As a homeowner, you may be reluctant not only to switch from septic to sewer systems—mandated by county updating—but you may not want to shell out more money to professionally excavate your connection. But connecting to a sewer line requires you to expose an area of earth that can be physically difficult and dangerous to manage, as well as risky to trench if you aren't positive where buried utilities are located. So when you begin the process of connecting your home to a municipal sewer system, there are a few reasons why you need to hire a professional excavator.
Connecting to a lateral sewer line, or one that's installed for multiple residential hook-ups can be done with a shovel (and capable manpower), but it's better to use a professional excavator. The type of terrain you'll be digging through determines the difficulty involved in trenching—so living on soft terrain may make your project more manageable, but heavy equipment is required if you live on top of cap rock.

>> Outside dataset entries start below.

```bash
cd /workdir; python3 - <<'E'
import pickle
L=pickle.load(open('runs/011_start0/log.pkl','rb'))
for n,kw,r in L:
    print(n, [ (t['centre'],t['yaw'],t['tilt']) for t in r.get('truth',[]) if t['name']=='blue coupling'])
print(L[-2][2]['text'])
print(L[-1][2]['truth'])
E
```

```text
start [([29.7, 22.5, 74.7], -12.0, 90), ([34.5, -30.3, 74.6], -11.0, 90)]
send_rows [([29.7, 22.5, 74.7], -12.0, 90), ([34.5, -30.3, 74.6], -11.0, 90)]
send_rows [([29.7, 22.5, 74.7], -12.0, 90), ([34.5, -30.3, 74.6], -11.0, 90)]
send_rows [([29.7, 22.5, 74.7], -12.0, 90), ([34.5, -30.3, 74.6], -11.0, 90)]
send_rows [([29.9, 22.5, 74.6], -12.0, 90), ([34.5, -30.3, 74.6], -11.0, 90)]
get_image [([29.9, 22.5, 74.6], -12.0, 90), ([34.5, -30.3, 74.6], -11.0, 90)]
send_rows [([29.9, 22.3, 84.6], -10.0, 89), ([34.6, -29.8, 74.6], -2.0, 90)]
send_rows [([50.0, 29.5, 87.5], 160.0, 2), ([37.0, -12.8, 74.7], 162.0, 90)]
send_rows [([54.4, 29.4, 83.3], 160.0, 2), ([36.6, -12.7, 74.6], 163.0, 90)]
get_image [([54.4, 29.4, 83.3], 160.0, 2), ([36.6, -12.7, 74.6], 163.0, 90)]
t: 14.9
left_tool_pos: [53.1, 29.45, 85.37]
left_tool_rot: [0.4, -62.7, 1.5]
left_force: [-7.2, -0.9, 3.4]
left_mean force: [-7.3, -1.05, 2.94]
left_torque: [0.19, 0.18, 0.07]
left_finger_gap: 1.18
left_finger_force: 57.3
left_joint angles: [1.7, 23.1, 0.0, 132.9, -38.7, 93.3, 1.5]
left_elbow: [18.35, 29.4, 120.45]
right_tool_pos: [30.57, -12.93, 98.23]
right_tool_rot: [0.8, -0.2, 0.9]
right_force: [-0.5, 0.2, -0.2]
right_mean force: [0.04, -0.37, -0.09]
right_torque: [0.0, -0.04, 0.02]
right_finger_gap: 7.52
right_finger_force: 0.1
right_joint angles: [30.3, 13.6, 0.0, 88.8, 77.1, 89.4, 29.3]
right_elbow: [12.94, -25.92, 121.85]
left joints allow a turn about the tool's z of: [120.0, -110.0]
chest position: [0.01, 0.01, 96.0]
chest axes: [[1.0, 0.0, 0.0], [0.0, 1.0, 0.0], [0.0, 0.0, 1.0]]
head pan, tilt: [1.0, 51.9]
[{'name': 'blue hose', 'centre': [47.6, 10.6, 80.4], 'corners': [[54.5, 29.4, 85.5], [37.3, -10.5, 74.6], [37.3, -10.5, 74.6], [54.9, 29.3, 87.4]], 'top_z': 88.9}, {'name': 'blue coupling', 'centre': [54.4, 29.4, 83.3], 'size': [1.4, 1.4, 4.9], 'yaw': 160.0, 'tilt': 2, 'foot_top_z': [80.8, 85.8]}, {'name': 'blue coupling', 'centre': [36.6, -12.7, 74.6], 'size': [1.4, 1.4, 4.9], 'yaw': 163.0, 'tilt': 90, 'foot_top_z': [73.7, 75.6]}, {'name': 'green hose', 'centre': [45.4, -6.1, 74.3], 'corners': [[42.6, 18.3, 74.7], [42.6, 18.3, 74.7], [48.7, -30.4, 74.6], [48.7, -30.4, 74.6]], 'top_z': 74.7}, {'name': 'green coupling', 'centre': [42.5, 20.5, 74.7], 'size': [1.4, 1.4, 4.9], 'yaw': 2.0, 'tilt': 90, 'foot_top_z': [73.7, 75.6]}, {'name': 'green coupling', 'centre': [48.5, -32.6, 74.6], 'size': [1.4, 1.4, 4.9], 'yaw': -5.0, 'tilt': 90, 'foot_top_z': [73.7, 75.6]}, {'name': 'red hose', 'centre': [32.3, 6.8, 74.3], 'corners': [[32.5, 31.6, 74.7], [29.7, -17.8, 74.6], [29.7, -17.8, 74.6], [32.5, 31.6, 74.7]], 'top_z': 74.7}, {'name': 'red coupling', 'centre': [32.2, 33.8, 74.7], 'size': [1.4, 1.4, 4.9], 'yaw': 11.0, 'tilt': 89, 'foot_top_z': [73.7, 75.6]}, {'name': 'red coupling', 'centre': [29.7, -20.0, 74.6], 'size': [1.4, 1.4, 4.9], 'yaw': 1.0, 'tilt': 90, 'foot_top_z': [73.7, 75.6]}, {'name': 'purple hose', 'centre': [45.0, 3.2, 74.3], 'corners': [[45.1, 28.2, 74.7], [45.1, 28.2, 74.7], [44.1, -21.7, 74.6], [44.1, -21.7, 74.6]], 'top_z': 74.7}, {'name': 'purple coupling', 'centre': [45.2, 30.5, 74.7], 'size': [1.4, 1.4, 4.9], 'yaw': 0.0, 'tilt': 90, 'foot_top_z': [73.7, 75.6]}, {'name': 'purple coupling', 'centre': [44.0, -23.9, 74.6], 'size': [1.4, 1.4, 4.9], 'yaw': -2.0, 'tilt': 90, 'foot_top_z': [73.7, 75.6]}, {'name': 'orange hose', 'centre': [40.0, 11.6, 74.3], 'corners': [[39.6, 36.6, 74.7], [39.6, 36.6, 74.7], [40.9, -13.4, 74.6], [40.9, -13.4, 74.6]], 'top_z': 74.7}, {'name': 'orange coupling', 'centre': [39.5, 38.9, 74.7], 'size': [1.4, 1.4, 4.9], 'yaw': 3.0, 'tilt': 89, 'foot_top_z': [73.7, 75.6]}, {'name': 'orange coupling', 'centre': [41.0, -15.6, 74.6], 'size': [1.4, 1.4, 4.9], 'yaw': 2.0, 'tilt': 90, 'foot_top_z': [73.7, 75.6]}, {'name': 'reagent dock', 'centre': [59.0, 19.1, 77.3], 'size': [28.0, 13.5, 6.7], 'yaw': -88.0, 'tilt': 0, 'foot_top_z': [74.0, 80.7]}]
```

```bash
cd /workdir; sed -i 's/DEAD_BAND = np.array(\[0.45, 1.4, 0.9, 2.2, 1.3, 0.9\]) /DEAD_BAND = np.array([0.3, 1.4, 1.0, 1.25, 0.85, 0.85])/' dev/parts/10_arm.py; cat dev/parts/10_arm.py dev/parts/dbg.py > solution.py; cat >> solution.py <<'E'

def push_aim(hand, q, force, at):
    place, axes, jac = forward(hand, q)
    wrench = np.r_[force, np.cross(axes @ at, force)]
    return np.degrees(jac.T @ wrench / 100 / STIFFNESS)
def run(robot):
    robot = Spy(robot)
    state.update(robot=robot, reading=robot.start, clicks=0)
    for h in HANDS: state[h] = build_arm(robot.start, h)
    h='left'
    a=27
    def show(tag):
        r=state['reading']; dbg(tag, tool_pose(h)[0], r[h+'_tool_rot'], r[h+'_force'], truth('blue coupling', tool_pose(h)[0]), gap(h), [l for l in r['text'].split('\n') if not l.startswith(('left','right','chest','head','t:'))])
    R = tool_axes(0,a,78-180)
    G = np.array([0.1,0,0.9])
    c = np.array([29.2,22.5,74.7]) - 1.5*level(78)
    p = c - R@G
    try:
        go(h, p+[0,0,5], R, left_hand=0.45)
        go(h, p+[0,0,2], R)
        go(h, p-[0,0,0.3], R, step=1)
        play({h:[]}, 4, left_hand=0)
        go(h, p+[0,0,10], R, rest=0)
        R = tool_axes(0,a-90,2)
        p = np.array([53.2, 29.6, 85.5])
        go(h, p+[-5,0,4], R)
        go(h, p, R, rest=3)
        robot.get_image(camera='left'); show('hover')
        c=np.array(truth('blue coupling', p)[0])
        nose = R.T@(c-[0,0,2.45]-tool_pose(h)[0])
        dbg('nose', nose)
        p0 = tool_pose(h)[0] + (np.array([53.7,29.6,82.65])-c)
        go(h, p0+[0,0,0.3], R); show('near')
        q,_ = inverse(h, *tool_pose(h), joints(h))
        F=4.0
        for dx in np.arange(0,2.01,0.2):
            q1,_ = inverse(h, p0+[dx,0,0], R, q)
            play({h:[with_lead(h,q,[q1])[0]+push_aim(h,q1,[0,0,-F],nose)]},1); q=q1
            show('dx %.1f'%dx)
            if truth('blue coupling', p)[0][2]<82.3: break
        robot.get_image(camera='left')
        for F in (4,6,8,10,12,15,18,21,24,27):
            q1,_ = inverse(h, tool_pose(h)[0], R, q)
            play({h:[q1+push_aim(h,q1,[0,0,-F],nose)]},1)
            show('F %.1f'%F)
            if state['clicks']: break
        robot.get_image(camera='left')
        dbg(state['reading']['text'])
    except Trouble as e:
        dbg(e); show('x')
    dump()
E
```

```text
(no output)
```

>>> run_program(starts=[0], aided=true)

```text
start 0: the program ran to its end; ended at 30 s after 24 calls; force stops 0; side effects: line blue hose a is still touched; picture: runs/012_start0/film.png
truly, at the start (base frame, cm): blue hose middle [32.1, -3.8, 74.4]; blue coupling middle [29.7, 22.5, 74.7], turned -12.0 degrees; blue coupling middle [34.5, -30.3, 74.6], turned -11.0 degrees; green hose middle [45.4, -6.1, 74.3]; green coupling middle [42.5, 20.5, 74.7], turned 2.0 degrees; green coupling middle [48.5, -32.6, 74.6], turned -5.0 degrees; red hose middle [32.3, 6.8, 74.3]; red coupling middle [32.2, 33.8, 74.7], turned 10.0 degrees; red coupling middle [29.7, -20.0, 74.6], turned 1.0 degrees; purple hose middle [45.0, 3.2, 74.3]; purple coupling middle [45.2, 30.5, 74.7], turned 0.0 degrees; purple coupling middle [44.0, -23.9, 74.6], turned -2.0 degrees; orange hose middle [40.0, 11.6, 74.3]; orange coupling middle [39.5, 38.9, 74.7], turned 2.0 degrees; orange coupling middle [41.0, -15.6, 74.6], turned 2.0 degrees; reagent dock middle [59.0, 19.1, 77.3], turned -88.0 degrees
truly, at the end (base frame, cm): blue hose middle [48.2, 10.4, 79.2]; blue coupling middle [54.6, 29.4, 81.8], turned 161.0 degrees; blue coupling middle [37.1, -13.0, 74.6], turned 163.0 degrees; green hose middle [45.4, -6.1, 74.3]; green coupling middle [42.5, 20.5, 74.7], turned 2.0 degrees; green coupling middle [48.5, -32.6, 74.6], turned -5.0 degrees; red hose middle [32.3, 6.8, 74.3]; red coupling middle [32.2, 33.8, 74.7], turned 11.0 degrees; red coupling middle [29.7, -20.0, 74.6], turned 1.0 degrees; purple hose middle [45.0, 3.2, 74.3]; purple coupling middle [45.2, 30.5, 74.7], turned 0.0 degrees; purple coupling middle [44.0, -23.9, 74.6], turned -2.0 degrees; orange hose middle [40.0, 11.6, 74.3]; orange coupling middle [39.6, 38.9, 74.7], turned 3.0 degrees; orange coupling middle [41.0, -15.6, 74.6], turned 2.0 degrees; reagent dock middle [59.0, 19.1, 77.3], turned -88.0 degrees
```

Outlets for your residential connection vary by square footage, which is normally delineated by sewer and aqueduct services when you begin the process. You can also expect to dig up to several feet across, as well as deep, trying to avoid other buried utilities while trenching. An excavator has the equipment and know-how to expose only the area needed for line connection, so hiring one to finish your home's hook-up will ensure that any unexposed pipeline doesn't become damaged.
Safety and Code
There are safety and code requirements that need to be followed when excavating. Even residential sewer line hook-ups can pose danger if the walls of your trench aren't properly supported, or if banks aren't sloped without shadowing to remove the possibility of getting buried alive in the process of digging.
For safety, OSHA, and county code requirements, it is always best to hire a professional excavator. An excavator can finish your connection job without compromising safety during hook-up, and will help to ensure that your opening meets standard requirements.
Using an excavation contractor to dig your sewer line can cost anywhere from about $500 to $3000, depending on the extent of excavation and equipment needed to trench. Though this cost can seem high, using a professional will ensure your connection space is adequate, safety is maintained, and no damage occurs to either an existing sewer line or other utility aspects—any of which can be costly to try and remedy after the fact.